M. Dzeladin reçoit ponctuellement l'aide d'un de ses fidèles amis, et des membres de sa famille mettent la main à la pâte. Son fils Antonio, 14 ans, anime son propre programme, « Le rêve des enfants », une sorte de « Club Dorothée » où il reçoit de jeunes Roms vivant en France pour parler musique, poésie… Généralement, ce sont des jeunes issus de familles plutôt bien insérées. Son oncle, âgé d'une soixantaine d'années, est chargé d'une émission sur la vie quotidienne et la culture, « Traditions chez les Roms ».
« CRAINTE PARTAGÉE »
Donner à voir une autre vision des Roms « à travers l'image »,telle est l'obsession du patron de Sutka City TV. Campements illégaux, vols, délinquance, mendicité… il ne nie pas les problèmes créés par certains membres de sa diaspora, mais il « ne veut pas qu'on les mette tous dans le même sac ». « On a tendance à ne pas considérer la majorité des Roms, qui sont en fait invisibles », explique-t-il.
La plupart des téléspectateurs qui téléphonent lors de son talk-show quotidien sont médecins, avocats, enseignants, revendique-t-il.
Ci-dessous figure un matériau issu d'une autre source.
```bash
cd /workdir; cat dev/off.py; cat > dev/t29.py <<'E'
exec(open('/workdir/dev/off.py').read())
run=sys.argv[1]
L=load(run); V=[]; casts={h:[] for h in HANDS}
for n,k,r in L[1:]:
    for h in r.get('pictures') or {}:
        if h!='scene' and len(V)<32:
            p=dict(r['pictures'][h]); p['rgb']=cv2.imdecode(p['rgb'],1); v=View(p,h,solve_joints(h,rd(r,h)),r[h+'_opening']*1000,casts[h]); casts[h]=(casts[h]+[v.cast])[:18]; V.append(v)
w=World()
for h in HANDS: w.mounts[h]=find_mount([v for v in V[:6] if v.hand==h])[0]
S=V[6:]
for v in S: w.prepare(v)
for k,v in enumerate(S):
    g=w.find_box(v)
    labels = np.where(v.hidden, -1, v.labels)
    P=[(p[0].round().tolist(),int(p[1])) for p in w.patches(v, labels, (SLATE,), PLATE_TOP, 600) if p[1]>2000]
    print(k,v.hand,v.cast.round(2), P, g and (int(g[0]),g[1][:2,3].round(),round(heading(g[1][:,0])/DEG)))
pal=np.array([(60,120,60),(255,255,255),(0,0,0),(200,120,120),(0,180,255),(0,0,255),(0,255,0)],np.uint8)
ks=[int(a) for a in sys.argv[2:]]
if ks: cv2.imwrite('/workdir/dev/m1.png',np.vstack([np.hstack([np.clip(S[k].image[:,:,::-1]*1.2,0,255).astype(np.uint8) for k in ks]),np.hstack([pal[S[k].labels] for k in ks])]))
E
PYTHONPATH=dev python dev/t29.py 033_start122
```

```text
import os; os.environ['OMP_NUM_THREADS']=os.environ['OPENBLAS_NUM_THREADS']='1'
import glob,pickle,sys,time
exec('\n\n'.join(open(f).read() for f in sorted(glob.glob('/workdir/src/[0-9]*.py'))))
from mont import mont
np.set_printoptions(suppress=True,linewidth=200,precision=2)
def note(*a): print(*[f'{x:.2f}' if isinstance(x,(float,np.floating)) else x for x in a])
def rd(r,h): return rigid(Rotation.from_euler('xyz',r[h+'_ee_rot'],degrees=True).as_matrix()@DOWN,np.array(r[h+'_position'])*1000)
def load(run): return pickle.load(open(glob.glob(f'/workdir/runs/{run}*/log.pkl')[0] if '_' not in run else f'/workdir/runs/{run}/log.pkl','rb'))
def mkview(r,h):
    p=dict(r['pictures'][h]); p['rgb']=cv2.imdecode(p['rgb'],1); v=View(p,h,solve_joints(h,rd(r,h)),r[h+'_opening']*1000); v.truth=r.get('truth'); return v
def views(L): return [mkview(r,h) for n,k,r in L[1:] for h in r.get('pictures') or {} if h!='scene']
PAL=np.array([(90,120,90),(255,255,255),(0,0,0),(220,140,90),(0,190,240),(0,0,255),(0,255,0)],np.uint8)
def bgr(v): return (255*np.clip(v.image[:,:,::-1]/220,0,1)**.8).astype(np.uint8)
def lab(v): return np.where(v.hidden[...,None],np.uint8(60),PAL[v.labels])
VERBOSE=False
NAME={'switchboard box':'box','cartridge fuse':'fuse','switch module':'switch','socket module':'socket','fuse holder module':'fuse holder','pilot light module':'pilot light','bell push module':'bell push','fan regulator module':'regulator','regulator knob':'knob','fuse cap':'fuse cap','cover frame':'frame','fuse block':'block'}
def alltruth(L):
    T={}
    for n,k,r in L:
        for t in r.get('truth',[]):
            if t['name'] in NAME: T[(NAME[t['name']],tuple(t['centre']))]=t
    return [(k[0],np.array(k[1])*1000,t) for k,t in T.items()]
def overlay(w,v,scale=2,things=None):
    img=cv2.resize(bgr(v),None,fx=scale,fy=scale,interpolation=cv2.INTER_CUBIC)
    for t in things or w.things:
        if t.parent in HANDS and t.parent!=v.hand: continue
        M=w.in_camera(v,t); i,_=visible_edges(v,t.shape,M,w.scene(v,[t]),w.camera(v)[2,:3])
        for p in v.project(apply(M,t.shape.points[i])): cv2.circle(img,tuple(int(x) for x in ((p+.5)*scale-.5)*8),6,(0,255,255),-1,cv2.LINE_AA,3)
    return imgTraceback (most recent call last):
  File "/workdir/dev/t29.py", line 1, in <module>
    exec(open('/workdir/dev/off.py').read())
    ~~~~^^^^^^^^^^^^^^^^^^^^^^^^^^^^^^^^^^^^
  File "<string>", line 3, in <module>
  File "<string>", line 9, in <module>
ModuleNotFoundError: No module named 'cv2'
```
Par peur d'être stigmatisé, il a lui-même longtemps caché ses origines et se disait macédonien plutôt que rom. En cause, une « crainte partagée par la majorité de la communauté rom », selon lui. Pour ses proches, Sutka City TV a même été un déclic et le lancement de la chaîne les a décomplexés, jure-t-il. Une fierté retrouvée qu'Andrijano Dzeladin souhaite pouvoir réveiller en chaque Rom, en France d'abord, mais aussi « pour les 15 millions de Roms d'Europe ».